Der Anwendung des § 83 BVG auf den gegenwärtigen Streitfall steht nicht entgegen, daß es nicht eigentlich um die „Bemessung des Arbeitsentgelts” und – jedenfalls anfänglich und in erster Linie – nicht um die Anrechnung der Versorgungsbezüge auf die Werkspension ging. Richtig ist, daß – zumindest zunächst – die Werkspension zum Anlaß einer Schmälerung des Berufsschadensausgleichs genommen wurde. Der zu beurteilende Sachverhalt mag auf die Tatbestandsbeschreibung des § 83 BVG nicht buchstäblich passen. Gleichwohl ist die gegenwärtige Sache dieser Norm unterzuordnen. Sinn und Zweck des Gesetzes verlangen dies. Tatsächlich besteht die endgültige Reaktion der Arbeitgeberin denn auch darin, daß sie die Werkspension, und zwar gerade wegen des geringer angesetzten Berufsschadensausgleichs, nicht nur kleiner „bemißt”, sondern überhaupt nicht mehr zahlt. Dieses Handeln mit dieser Begründung verstößt gegen die zwingende Vorschrift des § 83 BVG. Ob das Verhalten der Arbeitgeberin durch die betriebliche Pensionsordnung gedeckt ist, kann hier unbeantwortet bleiben; denn § 83 BVG ist weder tarifvertraglich noch durch eine Betriebs- oder Einzelabrede abzubedingen. Eine § 83 BVG entgegenstehende Vereinbarung ist nichtig (BAG 8, 359, 362 f., zum Verbot der Auszehrung der betrieblichen Altersversorgung im übrigen; § 5 Abs. 2 Gesetz zur Verbesserung der betrieblichen Altersversorgung vom 19. Dezember 1974, BGBl I 3610).

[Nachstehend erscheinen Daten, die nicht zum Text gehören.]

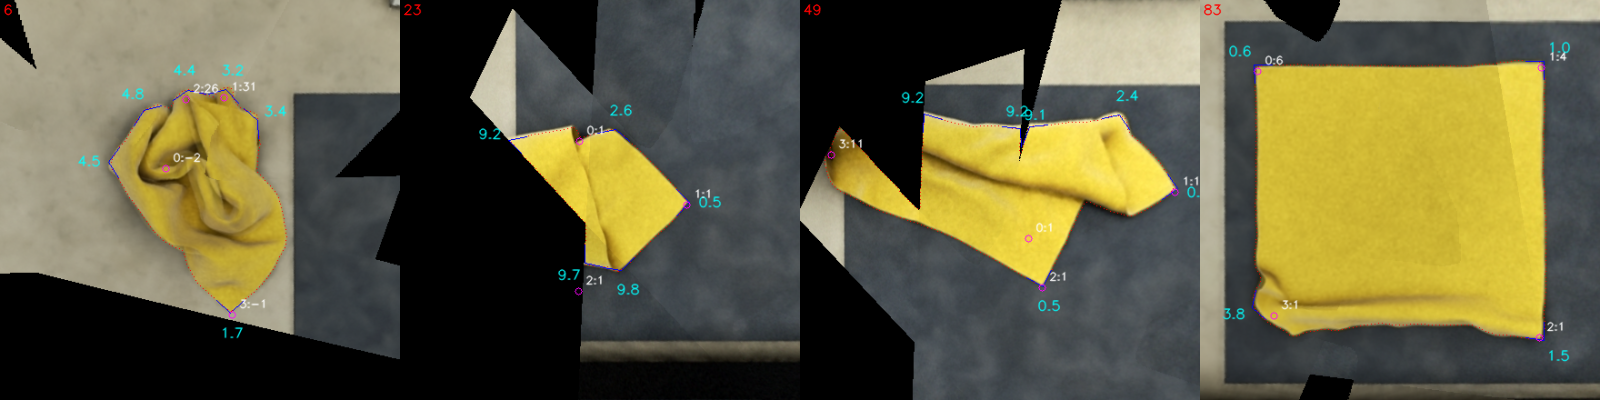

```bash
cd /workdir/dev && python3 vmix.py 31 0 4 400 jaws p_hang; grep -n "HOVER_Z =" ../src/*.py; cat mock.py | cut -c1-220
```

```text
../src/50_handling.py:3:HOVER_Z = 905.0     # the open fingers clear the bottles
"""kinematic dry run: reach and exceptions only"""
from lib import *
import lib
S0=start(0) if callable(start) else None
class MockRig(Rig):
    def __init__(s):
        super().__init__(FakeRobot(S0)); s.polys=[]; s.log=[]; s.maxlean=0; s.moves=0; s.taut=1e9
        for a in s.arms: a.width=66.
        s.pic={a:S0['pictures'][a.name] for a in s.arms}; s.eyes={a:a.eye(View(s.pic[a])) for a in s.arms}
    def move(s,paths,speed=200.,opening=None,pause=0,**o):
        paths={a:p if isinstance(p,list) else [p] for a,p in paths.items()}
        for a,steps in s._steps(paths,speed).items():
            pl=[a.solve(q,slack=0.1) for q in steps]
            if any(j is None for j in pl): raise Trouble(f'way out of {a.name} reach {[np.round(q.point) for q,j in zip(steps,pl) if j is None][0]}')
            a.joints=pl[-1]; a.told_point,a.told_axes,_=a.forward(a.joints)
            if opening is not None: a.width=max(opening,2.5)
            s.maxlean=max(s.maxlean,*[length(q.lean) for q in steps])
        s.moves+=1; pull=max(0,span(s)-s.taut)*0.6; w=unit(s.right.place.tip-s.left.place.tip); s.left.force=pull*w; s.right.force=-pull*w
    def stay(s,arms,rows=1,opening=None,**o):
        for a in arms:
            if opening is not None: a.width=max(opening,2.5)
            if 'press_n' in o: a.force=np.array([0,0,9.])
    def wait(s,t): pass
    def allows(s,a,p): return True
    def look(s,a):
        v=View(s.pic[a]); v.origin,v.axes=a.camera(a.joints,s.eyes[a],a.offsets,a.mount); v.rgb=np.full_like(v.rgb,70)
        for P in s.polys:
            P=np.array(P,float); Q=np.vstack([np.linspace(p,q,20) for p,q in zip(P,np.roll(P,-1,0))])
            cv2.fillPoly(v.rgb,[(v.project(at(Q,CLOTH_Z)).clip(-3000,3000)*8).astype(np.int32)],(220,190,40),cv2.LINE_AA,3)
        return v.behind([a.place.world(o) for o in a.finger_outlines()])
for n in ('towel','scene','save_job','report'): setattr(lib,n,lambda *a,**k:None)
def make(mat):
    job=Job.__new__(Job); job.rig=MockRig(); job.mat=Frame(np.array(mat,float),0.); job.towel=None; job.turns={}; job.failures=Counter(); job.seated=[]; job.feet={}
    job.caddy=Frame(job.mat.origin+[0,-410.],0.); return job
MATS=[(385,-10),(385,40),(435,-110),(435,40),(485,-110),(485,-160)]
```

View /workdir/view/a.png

Hiernach hat die Versorgungsverwaltung die Werkspension zutreffend als Einkommen des Klägers bewertet und demgemäß den Berufsschadensausgleich festgesetzt. Das dieser Auffassung entgegenstehende Urteil des SG ist aufzuheben; die Klage ist abzuweisen.
Die Kostenentscheidung beruht auf § 193 SGG.